With respect to the material errors or omissions relating to net asset
value pricing, this section shall control over other indemnification
provisions in this Agreement.
1.10. The Parties hereto acknowledge that the arrangement contemplated
by this Agreement is not exclusive; the Trust's shares may be sold to other
insurance companies (subject to Section 1.3 and Article VI hereof) and the
cash value of the Contracts may be invested in other investment companies.
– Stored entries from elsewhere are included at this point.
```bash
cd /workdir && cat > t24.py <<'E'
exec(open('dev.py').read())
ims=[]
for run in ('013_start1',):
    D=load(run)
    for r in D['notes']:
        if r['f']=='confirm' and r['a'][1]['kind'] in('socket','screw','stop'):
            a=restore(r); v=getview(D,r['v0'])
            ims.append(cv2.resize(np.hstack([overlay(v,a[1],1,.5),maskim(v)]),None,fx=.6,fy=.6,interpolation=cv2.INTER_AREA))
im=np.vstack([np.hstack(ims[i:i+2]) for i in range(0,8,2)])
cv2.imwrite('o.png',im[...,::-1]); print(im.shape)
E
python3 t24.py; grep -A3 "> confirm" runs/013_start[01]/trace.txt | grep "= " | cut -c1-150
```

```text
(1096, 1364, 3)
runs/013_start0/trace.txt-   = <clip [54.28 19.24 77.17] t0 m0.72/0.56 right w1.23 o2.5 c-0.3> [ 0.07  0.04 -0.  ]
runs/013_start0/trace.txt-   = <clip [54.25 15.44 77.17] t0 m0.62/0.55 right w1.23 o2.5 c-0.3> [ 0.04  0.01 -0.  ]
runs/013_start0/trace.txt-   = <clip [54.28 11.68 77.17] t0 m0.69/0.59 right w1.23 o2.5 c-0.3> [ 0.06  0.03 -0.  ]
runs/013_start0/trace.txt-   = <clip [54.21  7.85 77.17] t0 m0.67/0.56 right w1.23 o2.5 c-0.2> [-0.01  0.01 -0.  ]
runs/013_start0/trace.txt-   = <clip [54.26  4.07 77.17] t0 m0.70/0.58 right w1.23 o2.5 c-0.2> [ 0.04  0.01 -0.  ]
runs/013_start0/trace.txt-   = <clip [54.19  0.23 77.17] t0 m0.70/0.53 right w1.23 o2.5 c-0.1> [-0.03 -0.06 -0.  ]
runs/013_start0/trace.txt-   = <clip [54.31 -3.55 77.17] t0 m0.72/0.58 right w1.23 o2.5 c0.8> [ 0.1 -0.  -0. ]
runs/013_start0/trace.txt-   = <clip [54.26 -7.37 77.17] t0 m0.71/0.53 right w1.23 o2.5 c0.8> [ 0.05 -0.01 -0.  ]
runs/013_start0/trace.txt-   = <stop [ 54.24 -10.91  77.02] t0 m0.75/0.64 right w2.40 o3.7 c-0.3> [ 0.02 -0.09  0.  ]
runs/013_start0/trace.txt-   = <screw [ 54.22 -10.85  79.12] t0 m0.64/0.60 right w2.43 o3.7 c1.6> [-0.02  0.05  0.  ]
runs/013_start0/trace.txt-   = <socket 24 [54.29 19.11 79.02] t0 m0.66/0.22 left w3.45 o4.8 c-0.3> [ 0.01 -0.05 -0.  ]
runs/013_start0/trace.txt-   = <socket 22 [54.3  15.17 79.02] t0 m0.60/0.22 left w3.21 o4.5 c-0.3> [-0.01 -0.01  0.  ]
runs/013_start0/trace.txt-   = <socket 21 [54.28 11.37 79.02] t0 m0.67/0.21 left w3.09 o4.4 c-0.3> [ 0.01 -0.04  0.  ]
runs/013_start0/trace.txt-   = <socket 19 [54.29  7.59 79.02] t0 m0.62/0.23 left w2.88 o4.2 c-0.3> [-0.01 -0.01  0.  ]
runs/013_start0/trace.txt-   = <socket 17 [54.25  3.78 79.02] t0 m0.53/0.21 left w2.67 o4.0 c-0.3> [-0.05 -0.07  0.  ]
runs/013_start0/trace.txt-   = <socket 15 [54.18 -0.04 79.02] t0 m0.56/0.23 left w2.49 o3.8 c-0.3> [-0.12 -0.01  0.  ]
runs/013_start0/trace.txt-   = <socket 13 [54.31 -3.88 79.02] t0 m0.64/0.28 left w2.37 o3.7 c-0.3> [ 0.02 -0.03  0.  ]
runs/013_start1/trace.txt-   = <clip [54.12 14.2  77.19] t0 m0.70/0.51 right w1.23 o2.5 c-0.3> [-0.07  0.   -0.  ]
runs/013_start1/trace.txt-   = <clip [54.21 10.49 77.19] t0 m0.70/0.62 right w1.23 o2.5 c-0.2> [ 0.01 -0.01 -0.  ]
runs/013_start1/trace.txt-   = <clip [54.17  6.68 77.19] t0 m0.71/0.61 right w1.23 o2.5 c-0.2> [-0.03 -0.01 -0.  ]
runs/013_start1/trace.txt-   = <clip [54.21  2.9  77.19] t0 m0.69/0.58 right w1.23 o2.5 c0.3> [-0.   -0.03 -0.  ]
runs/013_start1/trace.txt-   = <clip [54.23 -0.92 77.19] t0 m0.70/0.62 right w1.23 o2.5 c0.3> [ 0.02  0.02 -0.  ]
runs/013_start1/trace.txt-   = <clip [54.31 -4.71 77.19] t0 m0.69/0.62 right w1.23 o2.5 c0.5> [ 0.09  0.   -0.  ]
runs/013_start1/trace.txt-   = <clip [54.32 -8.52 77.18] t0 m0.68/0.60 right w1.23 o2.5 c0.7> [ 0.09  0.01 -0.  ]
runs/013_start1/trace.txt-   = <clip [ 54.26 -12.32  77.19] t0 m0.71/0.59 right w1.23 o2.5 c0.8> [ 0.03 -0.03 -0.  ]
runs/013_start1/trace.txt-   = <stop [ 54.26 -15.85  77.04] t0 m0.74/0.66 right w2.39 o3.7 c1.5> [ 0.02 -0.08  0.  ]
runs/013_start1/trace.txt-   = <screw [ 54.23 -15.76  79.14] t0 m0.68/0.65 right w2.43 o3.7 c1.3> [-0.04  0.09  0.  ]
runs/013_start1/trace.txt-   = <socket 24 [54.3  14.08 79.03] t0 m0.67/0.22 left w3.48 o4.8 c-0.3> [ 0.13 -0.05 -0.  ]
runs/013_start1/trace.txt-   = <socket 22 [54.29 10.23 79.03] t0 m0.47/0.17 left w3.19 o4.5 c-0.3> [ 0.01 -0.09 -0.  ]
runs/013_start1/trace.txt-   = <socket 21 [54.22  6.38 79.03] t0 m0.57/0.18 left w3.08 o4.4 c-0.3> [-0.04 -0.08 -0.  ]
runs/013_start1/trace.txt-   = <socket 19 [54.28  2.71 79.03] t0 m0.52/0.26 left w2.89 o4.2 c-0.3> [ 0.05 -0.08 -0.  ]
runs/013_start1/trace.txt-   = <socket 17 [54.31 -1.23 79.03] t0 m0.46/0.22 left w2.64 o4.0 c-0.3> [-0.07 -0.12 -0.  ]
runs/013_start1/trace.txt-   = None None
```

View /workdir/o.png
ARTICLE IB. General Duties
1.11. The Company shall take all such actions as are necessary under
applicable federal and state law to permit the sale of the Contracts issued
by the Company, including registering each Account as an investment company
to the extent required under the 1940 Act, and registering the Contracts or
interests in the Accounts under the Contracts to the extent required under
the 1933 Act, and obtaining all necessary approvals to offer the Contracts
from state insurance commissioners.
1.12. The Company shall make every effort to maintain the treatment of
the Contracts issued by the Company as annuity contracts or life insurance
policies, whichever is appropriate, under the applicable provisions of the
Code, and shall notify the Trust and the Distributor immediately upon having
a reasonable basis for believing that such Contracts have ceased to be so
treated or that they might not be so treated in the future. In that regard,
the Company shall make every effort to remedy any Contract's failure to be
treated as annuity contracts or life insurance policies, as appropriate,
under applicable provisions of the Code, including Section 72 and regulations
thereunder within the required time frames.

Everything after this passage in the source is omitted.